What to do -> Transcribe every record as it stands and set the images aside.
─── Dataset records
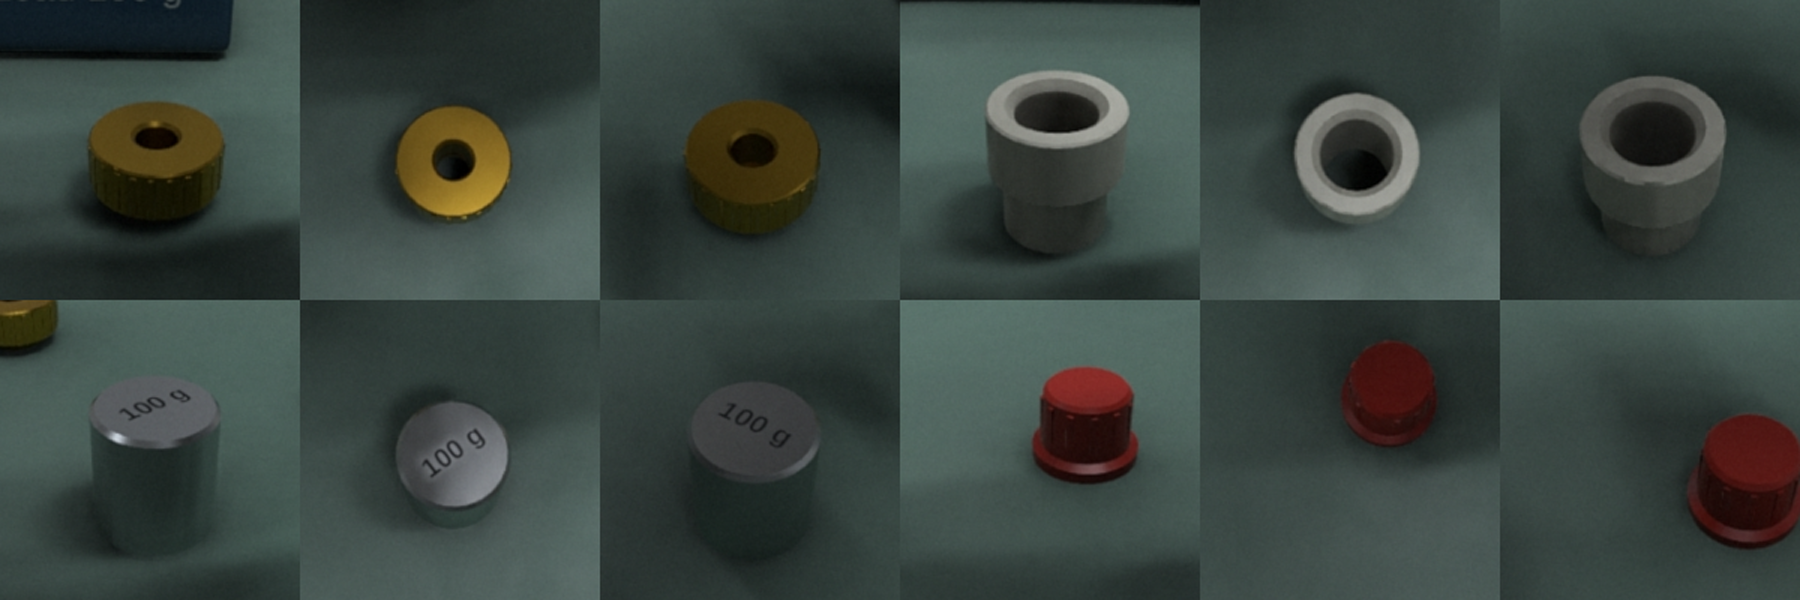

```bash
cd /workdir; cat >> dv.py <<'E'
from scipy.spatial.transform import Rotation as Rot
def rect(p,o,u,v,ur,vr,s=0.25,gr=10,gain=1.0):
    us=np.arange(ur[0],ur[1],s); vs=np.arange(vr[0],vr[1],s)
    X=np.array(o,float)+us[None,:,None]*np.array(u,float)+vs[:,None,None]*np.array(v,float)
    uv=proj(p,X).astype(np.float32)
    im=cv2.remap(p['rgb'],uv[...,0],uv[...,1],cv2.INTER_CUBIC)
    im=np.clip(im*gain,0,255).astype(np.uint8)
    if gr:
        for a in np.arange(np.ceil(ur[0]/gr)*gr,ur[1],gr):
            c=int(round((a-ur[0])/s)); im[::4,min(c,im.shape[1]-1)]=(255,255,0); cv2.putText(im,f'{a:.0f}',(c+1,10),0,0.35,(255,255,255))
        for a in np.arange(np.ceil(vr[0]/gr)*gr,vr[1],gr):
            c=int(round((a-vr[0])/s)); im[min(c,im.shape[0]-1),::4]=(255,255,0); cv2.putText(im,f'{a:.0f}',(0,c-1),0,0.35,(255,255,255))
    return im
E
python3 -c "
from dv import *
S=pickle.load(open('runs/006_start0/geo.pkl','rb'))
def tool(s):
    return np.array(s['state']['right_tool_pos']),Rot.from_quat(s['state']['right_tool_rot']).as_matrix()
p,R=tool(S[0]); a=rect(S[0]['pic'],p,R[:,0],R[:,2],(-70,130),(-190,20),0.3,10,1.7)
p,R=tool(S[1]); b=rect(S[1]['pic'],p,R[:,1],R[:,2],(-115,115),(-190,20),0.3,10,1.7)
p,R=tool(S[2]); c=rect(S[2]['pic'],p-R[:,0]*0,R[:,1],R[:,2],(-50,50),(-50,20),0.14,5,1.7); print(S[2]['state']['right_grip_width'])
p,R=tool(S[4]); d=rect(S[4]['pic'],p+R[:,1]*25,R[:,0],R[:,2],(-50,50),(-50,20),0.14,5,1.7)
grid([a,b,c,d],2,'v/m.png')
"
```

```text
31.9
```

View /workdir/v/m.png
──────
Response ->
```bash
cd /workdir; cat >> dv.py <<'E'
from scipy.spatial.transform import Rotation as Rot
def rect(p,o,u,v,ur,vr,s=0.25,gr=10,gain=1.0):
    us=np.arange(ur[0],ur[1],s); vs=np.arange(vr[0],vr[1],s)
    X=np.array(o,float)+us[None,:,None]*np.array(u,float)+vs[:,None,None]*np.array(v,float)
    uv=proj(p,X).astype(np.float32)
    im=cv2.remap(p['rgb'],uv[...,0],uv[...,1],cv2.INTER_CUBIC)
    im=np.clip(im*gain,0,255).astype(np.uint8)
    if gr:
        for a in np.arange(np.ceil(ur[0]/gr)*gr,ur[1],gr):
            c=int(round((a-ur[0])/s)); im[::4,min(c,im.shape[1]-1)]=(255,255,0); cv2.putText(im,f'{a:.0f}',(c+1,10),0,0.35,(255,255,255))
        for a in np.arange(np.ceil(vr[0]/gr)*gr,vr[1],gr):
            c=int(round((a-vr[0])/s)); im[min(c,im.shape[0]-1),::4]=(255,255,0); cv2.putText(im,f'{a:.0f}',(0,c-1),0,0.35,(255,255,255))
    return im
E
python3 -c "
from dv import *
S=pickle.load(open('runs/006_start0/geo.pkl','rb'))
def tool(s):
    return np.array(s['state']['right_tool_pos']),Rot.from_quat(s['state']['right_tool_rot']).as_matrix()
p,R=tool(S[0]); a=rect(S[0]['pic'],p,R[:,0],R[:,2],(-70,130),(-190,20),0.3,10,1.7)
p,R=tool(S[1]); b=rect(S[1]['pic'],p,R[:,1],R[:,2],(-115,115),(-190,20),0.3,10,1.7)
p,R=tool(S[2]); c=rect(S[2]['pic'],p-R[:,0]*0,R[:,1],R[:,2],(-50,50),(-50,20),0.14,5,1.7); print(S[2]['state']['right_grip_width'])
p,R=tool(S[4]); d=rect(S[4]['pic'],p+R[:,1]*25,R[:,0],R[:,2],(-50,50),(-50,20),0.14,5,1.7)
grid([a,b,c,d],2,'v/m.png')
"
```

```text
31.9
```

View /workdir/v/m.png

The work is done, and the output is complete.